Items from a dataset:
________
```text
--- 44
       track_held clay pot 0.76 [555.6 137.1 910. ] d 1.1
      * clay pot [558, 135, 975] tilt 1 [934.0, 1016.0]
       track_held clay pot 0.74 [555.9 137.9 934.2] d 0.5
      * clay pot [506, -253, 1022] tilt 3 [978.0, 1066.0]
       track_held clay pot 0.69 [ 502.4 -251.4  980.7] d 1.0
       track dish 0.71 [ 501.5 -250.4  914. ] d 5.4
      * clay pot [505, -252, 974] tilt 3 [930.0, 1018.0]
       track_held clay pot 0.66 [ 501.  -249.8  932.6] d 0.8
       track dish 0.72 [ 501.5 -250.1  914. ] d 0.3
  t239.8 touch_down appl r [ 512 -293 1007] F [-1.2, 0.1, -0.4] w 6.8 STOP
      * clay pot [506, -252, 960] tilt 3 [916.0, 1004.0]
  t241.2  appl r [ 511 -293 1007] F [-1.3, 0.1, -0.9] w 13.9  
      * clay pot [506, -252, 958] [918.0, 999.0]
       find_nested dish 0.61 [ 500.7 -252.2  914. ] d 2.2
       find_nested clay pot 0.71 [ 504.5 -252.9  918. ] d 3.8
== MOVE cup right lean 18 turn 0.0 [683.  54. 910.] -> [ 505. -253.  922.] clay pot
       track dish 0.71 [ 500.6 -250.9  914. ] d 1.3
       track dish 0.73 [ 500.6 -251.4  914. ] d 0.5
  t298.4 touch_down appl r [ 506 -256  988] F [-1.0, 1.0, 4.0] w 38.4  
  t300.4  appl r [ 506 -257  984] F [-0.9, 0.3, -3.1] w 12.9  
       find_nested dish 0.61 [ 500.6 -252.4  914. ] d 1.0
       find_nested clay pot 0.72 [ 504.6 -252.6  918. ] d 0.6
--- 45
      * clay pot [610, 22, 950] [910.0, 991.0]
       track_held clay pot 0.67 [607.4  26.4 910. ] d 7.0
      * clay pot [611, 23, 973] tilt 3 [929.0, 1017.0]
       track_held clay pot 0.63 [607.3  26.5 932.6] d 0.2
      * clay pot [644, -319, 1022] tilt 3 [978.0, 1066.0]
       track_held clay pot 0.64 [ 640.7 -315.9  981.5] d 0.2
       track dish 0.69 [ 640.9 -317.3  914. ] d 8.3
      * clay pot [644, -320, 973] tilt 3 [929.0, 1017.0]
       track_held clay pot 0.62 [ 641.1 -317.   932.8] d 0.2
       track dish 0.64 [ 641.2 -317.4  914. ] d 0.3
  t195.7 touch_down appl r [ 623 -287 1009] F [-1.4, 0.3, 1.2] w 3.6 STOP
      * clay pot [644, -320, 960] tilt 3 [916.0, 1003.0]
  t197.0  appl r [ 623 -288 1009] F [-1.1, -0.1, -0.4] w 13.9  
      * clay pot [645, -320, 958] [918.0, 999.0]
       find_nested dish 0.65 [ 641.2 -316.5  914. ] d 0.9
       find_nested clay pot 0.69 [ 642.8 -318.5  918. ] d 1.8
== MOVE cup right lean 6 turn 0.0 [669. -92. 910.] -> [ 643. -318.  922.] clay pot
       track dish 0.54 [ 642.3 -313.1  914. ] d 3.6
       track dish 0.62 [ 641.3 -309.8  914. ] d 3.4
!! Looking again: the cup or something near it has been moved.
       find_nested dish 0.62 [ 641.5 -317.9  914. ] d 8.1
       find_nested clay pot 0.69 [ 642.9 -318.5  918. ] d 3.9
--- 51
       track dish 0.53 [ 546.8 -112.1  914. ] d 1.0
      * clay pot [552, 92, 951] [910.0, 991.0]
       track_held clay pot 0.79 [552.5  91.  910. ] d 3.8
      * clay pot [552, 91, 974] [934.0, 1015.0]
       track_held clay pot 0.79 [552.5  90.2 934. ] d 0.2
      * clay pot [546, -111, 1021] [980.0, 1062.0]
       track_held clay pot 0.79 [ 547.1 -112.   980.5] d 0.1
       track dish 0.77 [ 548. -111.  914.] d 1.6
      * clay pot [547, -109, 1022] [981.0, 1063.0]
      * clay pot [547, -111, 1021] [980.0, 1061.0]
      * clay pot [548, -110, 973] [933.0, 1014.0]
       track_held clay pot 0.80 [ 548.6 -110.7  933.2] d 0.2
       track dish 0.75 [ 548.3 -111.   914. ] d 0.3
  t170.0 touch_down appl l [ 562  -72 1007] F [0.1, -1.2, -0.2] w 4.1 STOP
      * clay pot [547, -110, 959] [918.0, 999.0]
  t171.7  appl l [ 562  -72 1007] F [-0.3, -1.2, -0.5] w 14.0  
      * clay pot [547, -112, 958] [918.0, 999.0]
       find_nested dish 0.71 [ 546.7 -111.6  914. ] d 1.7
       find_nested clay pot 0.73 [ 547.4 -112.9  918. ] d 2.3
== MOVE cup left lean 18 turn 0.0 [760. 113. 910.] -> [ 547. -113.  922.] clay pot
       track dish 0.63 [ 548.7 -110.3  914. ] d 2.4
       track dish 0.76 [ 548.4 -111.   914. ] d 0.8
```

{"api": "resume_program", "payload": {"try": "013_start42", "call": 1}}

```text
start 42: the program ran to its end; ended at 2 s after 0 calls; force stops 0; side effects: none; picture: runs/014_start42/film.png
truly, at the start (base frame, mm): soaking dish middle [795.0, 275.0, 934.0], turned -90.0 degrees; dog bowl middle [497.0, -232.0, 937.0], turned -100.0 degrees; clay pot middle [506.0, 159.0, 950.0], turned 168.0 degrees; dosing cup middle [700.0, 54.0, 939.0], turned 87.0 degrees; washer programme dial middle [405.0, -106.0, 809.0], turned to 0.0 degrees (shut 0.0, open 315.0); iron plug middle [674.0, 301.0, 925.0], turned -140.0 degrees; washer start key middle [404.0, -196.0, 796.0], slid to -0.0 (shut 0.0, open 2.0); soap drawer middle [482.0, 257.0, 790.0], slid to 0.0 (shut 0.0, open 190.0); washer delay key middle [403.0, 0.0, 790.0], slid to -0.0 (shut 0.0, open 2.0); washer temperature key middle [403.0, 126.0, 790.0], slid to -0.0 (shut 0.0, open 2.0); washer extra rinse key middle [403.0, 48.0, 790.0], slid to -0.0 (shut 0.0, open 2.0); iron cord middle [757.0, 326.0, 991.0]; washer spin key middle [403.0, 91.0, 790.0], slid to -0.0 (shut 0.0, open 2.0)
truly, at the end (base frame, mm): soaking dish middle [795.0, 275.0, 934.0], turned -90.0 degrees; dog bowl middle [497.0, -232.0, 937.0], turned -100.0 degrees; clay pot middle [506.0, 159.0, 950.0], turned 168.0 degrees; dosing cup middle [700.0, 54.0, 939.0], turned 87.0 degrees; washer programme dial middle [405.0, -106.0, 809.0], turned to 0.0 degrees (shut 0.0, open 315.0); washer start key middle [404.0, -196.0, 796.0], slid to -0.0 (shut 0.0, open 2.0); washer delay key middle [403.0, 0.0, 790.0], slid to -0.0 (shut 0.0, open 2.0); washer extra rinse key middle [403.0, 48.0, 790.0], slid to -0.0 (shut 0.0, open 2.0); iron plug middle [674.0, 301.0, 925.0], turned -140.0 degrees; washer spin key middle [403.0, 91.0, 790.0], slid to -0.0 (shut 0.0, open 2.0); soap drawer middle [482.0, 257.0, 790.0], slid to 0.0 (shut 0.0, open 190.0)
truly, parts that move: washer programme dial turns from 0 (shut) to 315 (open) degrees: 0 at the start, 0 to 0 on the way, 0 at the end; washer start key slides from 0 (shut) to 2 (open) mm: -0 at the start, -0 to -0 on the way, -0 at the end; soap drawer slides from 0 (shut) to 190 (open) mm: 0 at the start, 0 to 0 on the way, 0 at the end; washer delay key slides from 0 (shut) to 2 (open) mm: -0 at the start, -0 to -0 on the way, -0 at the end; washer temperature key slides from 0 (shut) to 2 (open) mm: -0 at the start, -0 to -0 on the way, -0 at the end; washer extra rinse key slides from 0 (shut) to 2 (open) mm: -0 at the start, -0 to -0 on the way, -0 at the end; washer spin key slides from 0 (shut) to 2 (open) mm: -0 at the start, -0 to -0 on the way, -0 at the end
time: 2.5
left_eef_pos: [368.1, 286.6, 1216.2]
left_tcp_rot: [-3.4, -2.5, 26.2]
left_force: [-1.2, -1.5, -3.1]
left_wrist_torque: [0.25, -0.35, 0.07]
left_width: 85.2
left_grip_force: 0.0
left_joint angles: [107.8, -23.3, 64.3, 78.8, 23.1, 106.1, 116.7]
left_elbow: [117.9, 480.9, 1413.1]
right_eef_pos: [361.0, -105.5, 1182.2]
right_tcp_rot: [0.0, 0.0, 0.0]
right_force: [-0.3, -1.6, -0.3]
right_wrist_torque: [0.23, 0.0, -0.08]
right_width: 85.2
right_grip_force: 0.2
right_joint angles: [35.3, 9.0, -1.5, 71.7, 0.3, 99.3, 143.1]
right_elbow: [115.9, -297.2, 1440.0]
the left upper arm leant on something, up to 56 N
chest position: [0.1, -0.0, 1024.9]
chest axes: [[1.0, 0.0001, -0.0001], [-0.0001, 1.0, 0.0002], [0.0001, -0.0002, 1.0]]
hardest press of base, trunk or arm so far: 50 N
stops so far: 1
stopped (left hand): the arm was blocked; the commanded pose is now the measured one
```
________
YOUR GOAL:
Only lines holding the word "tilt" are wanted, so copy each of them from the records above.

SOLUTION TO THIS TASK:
      * clay pot [558, 135, 975] tilt 1 [934.0, 1016.0]
      * clay pot [506, -253, 1022] tilt 3 [978.0, 1066.0]
      * clay pot [505, -252, 974] tilt 3 [930.0, 1018.0]
      * clay pot [506, -252, 960] tilt 3 [916.0, 1004.0]
      * clay pot [611, 23, 973] tilt 3 [929.0, 1017.0]
      * clay pot [644, -319, 1022] tilt 3 [978.0, 1066.0]
      * clay pot [644, -320, 973] tilt 3 [929.0, 1017.0]
      * clay pot [644, -320, 960] tilt 3 [916.0, 1003.0]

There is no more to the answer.